Silvia De Maria: “Mai stata così forte, tutto merito del canottaggio”
giovedì 23 Febbraio 2012
Silvia De Maria: “Mai stata così forte, tutto merito del canottaggio”
Silvia De Maria: “Mai stata così forte, tutto merito del canottaggio”
di Alessandro Polato
TORINO, 24 febbraio 2012 – Il 29 agosto 2012, a 17 giorni dalla conclusione dei XXX Giochi Olimpici, Londra ospiterà anche la XIV edizione dei Giochi Paralimpici.
A poco più di 6 mesi dal loro inizio, e fresca di rientro dai primi raduni del 2012, siamo andati a fare due chiacchiere con Silvia De Maria, atleta della Società Canottieri Caprera di Torino, che lo scorso agosto 2011, a Bled (Slovenia), ha conquistato una storica qualificazione paralimpica nella specialità del 2XTAMix, assieme al compagno di barca Daniele Stefanoni (C.C. Aniene).
Silvia, aiutaci a inquadrare meglio la tua storia raccontandoci delle tue passioni, sportive e non. “Sono nata a Torino il 14 aprile del 1973 e sono la terza di quattro figli.

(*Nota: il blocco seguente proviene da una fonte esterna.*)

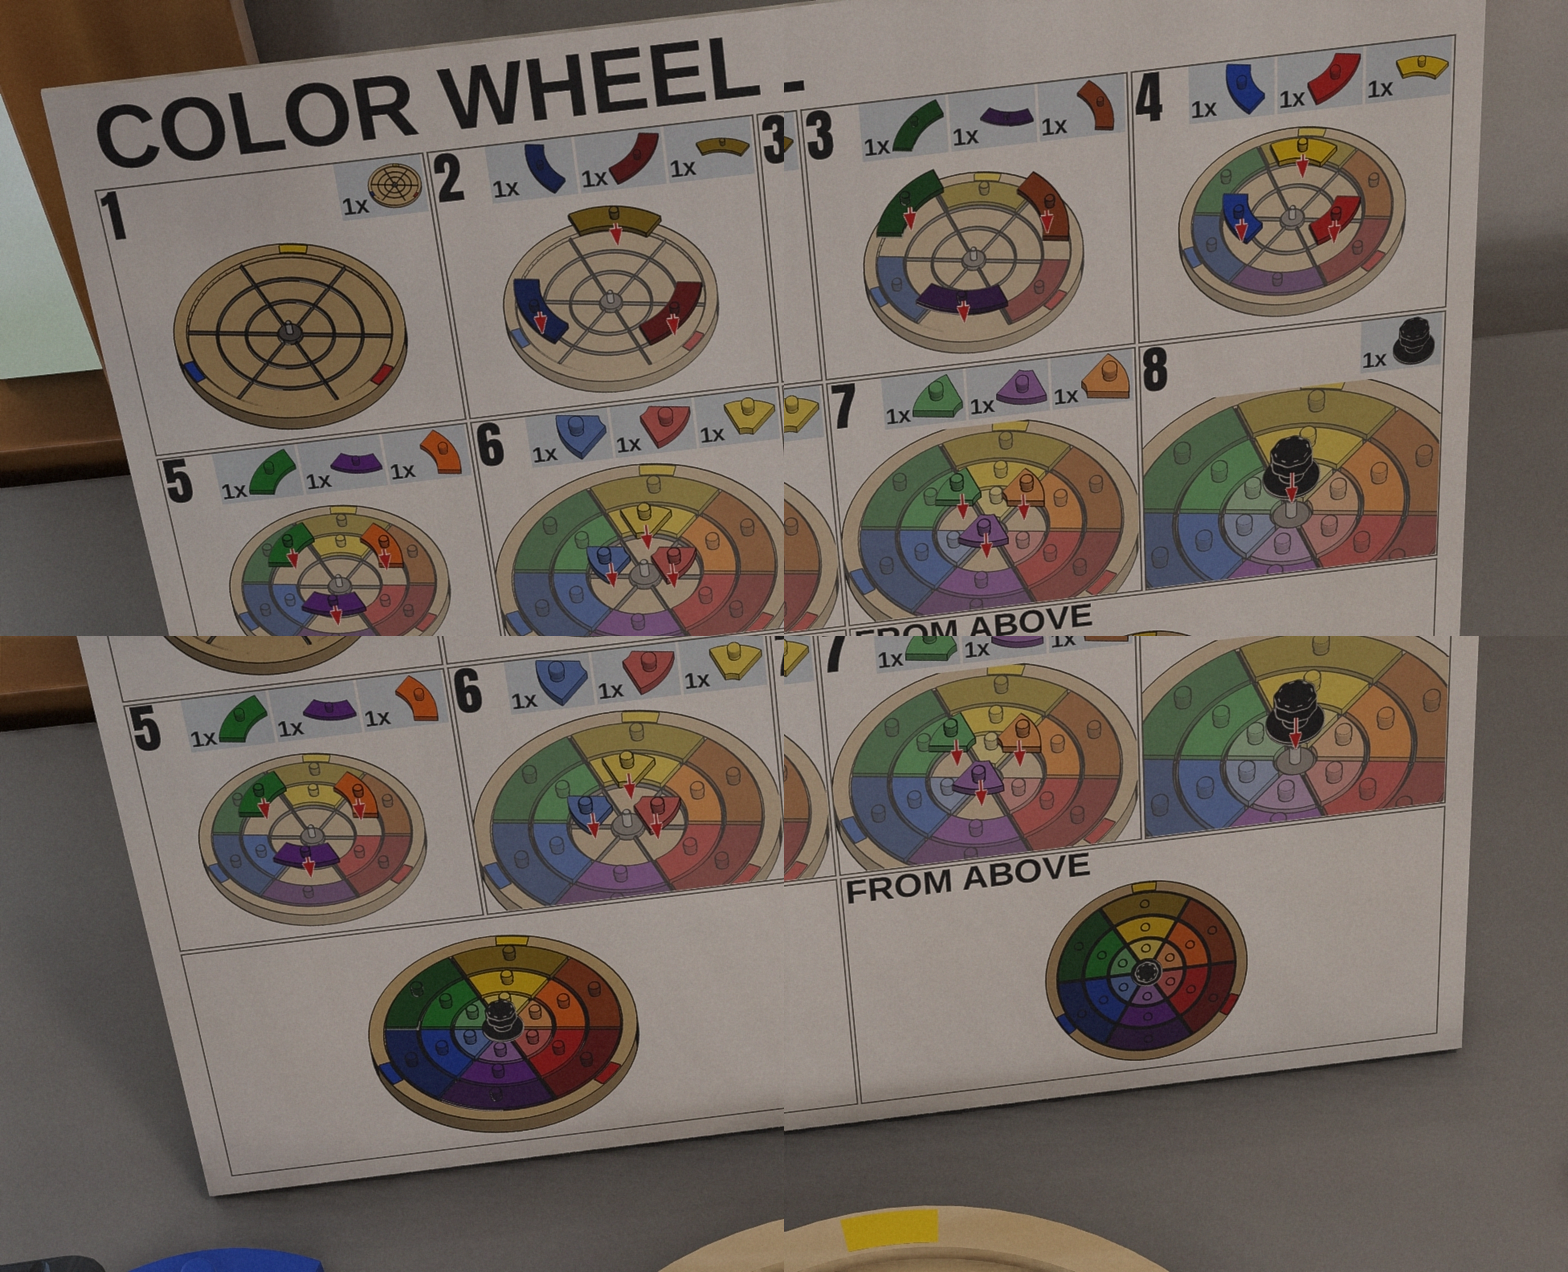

Ho tre fratelli, Paolo, Claudio, Giorgio, e sono cresciuta coltivando sin da piccola l’amore per lo sport e la montagna, trasmessami da papà Gigi (grande amante del ciclismo) e sostenuta da mamma Lidia. Sono appassionata d’arte (mi reco spesso a mostre di varia natura) e cinematografia, amo la musica (che vivo in prima persona, recandomi ai concerti dei miei cantanti preferiti), l’opera lirica e la filosofia, in particolare quella orientale.Ho studiato ragioneria al liceo e scienze dell’educazione all’università , laureandomi nel ‘97. Una volta completati gli studi ho cominciato a lavorare, dapprima affrontando il tema del disagio minorile presso il carcere Ferrante Aporti di Torino, e successivamente il tema della disabilità in una comunità alloggio per pazienti psichiatrici.”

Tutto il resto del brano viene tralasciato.